Ecker, A., Berens, P., Keliris, G., Bethge, M., Logothetis, N., & Tolias, A. (2010). Decorrelated Firing in Cortical Microcircuits. Poster presented at AREADNE 2010: Research in Encoding And Decoding of Neural Ensembles, Santorini, Greece.


Cite as: http://hdl.handle.net/11858/00-001M-0000-0013-BFC6-0
Abstract
Correlated trial-to-trial variability in the activity of cortical neurons is thought to reflect the functional connectivity of the circuit. Many cortical areas are organized into functional columns, in which neurons are believed to be densely connected and share common input. Numerous studies report a high degree of correlated variability between nearby cells. We developed chronically implanted multi-tetrode arrays offering unprecedented recording quality to re-examine this question in primary visual cortex of awake macaques. We found that even nearby neurons with similar orientation tuning show virtually no correlated variability. In a total of 46 recording sessions from two monkeys, we presented either static or drifting sine-wave gratings at eight different orientations.
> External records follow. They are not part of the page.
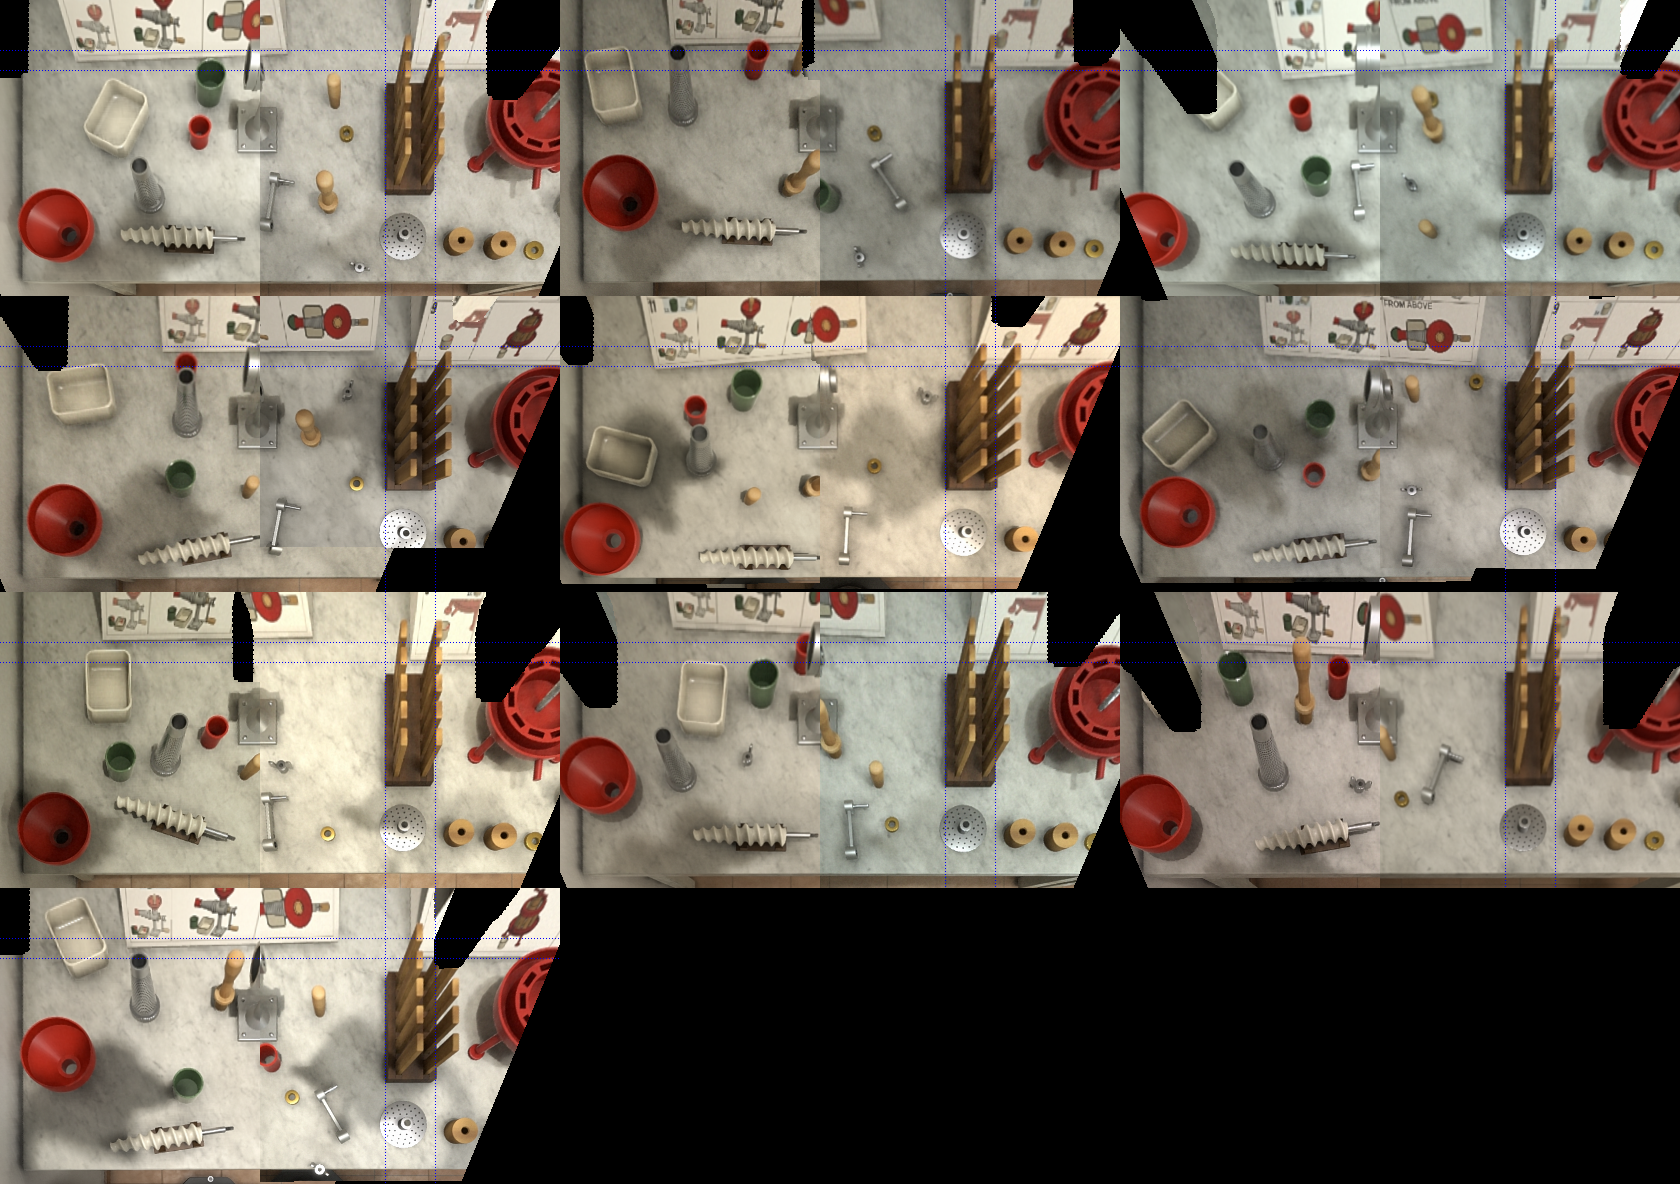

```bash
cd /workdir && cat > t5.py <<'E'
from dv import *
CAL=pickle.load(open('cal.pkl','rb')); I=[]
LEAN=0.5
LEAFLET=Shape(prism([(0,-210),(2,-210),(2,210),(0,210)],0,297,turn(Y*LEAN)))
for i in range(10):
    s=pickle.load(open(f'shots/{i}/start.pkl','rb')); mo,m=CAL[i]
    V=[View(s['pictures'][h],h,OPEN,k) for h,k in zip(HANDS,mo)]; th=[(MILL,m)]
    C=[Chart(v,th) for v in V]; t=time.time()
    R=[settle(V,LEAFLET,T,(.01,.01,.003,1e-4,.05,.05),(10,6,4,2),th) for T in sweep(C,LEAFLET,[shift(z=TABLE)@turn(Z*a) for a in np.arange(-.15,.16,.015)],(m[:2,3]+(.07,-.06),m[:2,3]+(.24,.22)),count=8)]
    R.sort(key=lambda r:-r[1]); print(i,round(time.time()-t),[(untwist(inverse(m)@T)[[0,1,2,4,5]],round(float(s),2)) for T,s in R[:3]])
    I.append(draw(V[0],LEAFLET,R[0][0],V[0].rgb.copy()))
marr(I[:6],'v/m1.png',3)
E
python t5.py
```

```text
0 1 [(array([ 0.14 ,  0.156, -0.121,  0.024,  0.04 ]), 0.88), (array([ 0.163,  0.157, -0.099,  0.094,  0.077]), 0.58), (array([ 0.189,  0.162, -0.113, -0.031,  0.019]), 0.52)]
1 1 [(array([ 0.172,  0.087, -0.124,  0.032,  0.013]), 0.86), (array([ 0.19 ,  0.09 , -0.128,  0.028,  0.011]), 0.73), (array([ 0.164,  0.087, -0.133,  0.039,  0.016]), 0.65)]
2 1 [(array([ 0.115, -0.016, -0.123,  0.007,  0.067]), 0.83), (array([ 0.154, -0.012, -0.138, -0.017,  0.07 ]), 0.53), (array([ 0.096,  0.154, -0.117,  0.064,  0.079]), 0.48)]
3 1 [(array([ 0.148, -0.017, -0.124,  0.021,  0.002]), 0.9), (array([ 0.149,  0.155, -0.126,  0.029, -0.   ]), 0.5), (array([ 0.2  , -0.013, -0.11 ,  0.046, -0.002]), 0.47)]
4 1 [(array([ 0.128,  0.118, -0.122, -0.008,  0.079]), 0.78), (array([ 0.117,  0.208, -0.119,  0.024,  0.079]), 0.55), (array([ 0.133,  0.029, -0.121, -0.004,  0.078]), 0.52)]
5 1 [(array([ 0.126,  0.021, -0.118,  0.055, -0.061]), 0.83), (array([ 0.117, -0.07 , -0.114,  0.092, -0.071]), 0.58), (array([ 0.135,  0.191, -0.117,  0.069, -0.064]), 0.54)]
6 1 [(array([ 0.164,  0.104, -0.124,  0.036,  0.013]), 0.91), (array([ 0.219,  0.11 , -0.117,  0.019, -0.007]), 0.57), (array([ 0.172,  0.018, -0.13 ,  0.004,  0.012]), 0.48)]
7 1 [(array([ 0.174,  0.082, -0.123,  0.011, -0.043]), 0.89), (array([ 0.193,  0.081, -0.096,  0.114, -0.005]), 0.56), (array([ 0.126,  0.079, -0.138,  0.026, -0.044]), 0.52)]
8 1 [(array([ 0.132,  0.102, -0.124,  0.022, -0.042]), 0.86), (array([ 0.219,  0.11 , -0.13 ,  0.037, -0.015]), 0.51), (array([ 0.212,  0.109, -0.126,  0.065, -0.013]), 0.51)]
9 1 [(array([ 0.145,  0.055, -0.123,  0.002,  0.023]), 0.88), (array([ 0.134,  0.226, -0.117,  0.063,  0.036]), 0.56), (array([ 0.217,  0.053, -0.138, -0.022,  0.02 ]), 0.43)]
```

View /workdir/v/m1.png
We recorded from 407 well isolated, visually responsive and orientation-tuned neurons, resulting in 1907 simultaneously recorded pairs of neurons. In 406 of these pairs both neurons were recorded by the same tetrode. Despite being physically close to each other and having highly overlapping receptive fields, neurons recorded from the same tetrode had exceedingly low spike count correlations (rsc = 0.005 ± 0.004; mean ± SEM). Even cells with similar preferred orientations (rsignal > 0.5) had very weak correlations (rsc = 0.028 ± 0.010). This was also true if pairs were strongly driven by gratings with orientations close to the cells’ preferred orientations. Correlations between neurons recorded by different tetrodes showed a similar pattern. They were low on average (rsc = 0.010 ± 0.002) with a weak relation between tuning similarity and spike count correlations (two-sample t test, rsignal < 0.5 versus rsignal > 0.5: P = 0.003, n = 1907). To investigate whether low correlations also occur under more naturalistic stimulus conditions, we presented natural images to one of the monkeys. The average rsc was close to zero (rsc = 0.001 ± 0.005, n = 329) with no relation between receptive field overlap and spike count correlations. We obtained a similar result during stimulation with moving bars in a third monkey (rsc = 0.014 ± 0.011, n = 56). Our findings suggest a refinement of current models of cortical microcircuit architecture and function: either adjacent neurons share only a few percent of their inputs or, alternatively, their activity is actively decorrelated.